Thursday, October 23, 2014

Chapter 13 "Why, sometimes I've believed as many as six impossible things before breakfast."

I think I'm going to take some of the magic dust I got for my birthday and go somewhere.  Not too far away.  But far enough away to get away.  To rebalance - recalibrate.  Maybe a cabin somewhere in the hills.  Fall colors in the trees.  Maybe a little rain.  A couple of good books.  A fireplace.  Better yet, an outdoor fire pit.  Some music - old stuff - John Denver, James Taylor, Eagles, Joni Mitchell.  But also some Jimmy Buffet - some fun stuff!  Sounds heavenly.

I've been under the weather for about a week and a half.  I don't get sick very often.  In fact it's been a couple of years.  But this bronchitis hit me like a truck.  I sometimes have days where I don't want to go to work, don't want to get out of bed.  But with this bout of bronchitis, I couldn't get going even if I wanted to.  It was a bit of a reality check to realize how much I take for granted waking up every day and feeling pretty healthy, despite all my bad habits.  I'm sure the stress of the last few months helped to bring me to the point of hitting a wall - mental health has so much to do with physical health.  Not only do I take for granted my health, I can't even fathom going through life feeling so fatigued all the time - something that plagues so many people every day.  I feel like I lost a week and a half.  I couldn't go see my dad - I didn't want to take the chance of getting him sick.  Missed a couple of days of work, worked a couple of days where I was basically missing.  Didn't accomplish a lot, at home or work.  Ugh.  But I woke up today, realizing I was going to get back to normal (and what is normal???) - feeling like I was back in the land of the living.  So I dove back into it all today!  I'm realizing it's going to take awhile to be 100%.  Once again - the cosmos is telling me to slow down.  So much for all my new perspectives over the last couple of months - of finding a new balance - of making the best of everyday!  The need for occasional recalibration is a fact.  I can come to conclusions about how to live my life, but I need to be more mindful of practicing that and taking care of myself.  Vitamins, exercise, vegetables, sleep......

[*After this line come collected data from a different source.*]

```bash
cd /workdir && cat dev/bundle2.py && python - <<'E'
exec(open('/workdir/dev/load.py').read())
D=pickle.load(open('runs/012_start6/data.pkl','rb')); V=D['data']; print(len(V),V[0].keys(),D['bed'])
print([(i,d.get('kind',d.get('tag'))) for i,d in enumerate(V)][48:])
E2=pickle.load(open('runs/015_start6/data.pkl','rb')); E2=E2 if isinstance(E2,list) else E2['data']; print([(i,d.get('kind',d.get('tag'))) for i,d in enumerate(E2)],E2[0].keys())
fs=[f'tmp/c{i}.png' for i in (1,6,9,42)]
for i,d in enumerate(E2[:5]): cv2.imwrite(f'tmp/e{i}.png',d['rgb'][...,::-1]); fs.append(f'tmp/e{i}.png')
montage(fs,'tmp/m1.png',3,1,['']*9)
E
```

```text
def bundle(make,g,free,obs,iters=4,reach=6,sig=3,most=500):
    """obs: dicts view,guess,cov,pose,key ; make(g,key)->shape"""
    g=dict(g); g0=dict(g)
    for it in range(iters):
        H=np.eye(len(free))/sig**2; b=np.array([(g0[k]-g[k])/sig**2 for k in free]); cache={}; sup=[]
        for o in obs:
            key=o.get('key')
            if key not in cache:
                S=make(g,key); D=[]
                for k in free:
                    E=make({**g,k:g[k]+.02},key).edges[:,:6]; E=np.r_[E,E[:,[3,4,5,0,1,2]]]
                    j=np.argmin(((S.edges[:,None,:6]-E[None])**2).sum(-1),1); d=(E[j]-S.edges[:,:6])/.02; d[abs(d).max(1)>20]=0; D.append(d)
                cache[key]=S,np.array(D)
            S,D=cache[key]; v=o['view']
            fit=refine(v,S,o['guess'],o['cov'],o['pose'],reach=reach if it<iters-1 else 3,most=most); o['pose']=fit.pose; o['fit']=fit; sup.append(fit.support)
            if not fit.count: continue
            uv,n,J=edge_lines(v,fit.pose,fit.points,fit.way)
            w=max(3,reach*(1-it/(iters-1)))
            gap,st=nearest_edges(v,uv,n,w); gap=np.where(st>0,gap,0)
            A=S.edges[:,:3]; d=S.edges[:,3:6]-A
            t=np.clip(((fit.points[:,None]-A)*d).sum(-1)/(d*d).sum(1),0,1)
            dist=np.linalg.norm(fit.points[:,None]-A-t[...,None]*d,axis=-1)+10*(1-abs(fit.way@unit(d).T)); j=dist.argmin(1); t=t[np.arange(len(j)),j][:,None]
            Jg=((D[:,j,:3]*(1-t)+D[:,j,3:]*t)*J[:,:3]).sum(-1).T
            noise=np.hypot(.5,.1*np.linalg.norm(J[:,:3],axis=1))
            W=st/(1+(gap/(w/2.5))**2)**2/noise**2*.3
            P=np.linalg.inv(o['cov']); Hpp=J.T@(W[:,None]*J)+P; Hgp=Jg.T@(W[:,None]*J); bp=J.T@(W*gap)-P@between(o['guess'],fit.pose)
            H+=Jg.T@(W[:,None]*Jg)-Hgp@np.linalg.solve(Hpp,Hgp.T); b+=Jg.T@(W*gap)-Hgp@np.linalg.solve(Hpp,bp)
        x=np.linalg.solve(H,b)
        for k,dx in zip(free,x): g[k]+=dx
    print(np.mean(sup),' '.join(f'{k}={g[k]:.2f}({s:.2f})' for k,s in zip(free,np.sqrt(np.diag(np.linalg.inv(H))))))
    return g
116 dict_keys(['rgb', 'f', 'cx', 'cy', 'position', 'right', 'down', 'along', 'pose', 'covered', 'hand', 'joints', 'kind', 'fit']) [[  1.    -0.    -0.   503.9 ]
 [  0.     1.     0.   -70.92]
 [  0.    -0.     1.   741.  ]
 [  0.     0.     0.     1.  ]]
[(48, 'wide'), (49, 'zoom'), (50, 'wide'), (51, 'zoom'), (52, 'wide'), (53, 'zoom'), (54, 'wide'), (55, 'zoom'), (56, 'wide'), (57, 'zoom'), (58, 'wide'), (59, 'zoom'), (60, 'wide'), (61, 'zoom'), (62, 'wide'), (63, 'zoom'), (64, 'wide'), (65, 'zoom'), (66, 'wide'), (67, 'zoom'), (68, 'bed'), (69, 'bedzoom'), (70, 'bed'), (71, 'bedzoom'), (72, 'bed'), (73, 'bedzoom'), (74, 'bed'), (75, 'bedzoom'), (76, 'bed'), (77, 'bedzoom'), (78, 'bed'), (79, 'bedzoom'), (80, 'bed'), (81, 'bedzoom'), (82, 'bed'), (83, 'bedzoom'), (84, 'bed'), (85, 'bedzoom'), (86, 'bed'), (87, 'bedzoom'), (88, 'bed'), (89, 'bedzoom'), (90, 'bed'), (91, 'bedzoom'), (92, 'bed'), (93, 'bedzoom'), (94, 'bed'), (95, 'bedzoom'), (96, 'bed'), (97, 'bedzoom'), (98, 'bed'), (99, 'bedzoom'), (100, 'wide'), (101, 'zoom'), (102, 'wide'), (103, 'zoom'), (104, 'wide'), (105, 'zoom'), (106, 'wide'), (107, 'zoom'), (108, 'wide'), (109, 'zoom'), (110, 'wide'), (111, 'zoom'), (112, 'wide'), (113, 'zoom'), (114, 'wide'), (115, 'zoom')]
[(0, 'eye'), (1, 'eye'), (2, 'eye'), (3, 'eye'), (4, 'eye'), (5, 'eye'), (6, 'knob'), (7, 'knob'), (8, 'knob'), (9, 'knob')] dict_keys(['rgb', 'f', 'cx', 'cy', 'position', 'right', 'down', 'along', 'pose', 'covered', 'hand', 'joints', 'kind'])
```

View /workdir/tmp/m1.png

I'm getting back to my quest this week.  Just today got the final word on Dave's driving evaluation - he's good to drive.  Contacted Social Security again - he's supposedly been approved and should hear officially in two weeks.  On Friday, I call a hotline for seniors to hopefully get some guidance on what happens to retirement funds we have if Dave needs to go into a nursing home - what are assets the would keep Dave from qualifying for Medicaid, and what assets would the state have a right to as a part of Medicaid recovery.  Maybe Dave won't ever need to go to a nursing home - maybe he'll be around another twenty years!  It's scary, and selfish, to wonder what will happen to me if he gets really sick - and dies.  I've always thought that at least I have the house to sell and have some money to live off of, but that won't happen if Dave needs to go into a nursing home.  When he began getting his retirement from PERS - which isn't a great amount of money after the medical insurance premiums come out - but it is set up for the same amount to come to me upon his death.  Will the state get that?  Is my 403b plan through my work going to be mine?  I have to figure out if I change all my beneficiary information to my kids?  Or to a trust?  Or do I just trust that things will work out, that Dave will just be here at home, that we'll be able to manage.  It's funny - I'm usually really good with going with the flow - with adapting to how things are - but it really shakes me because I'll be doing it alone for all intents and purposes - I'll have to figure it out myself - I'll have to make it work.  I know it's been that way for awhile.  But knowing it'll be that way for the rest of my life - and that I have to make some plans - in case I die, or in case I live - just seems so surreal.  But I have a long time to get used to the thought, I guess.  And, many people are doing this everyday right along with me.  They are going through the same seemingly impossible situations - no, in fact, they have far more troubles then I do.  I have to remind myself that I have many people who love me and will help me through all this.  So I won't be doing this alone.  I won't be able to do it alone.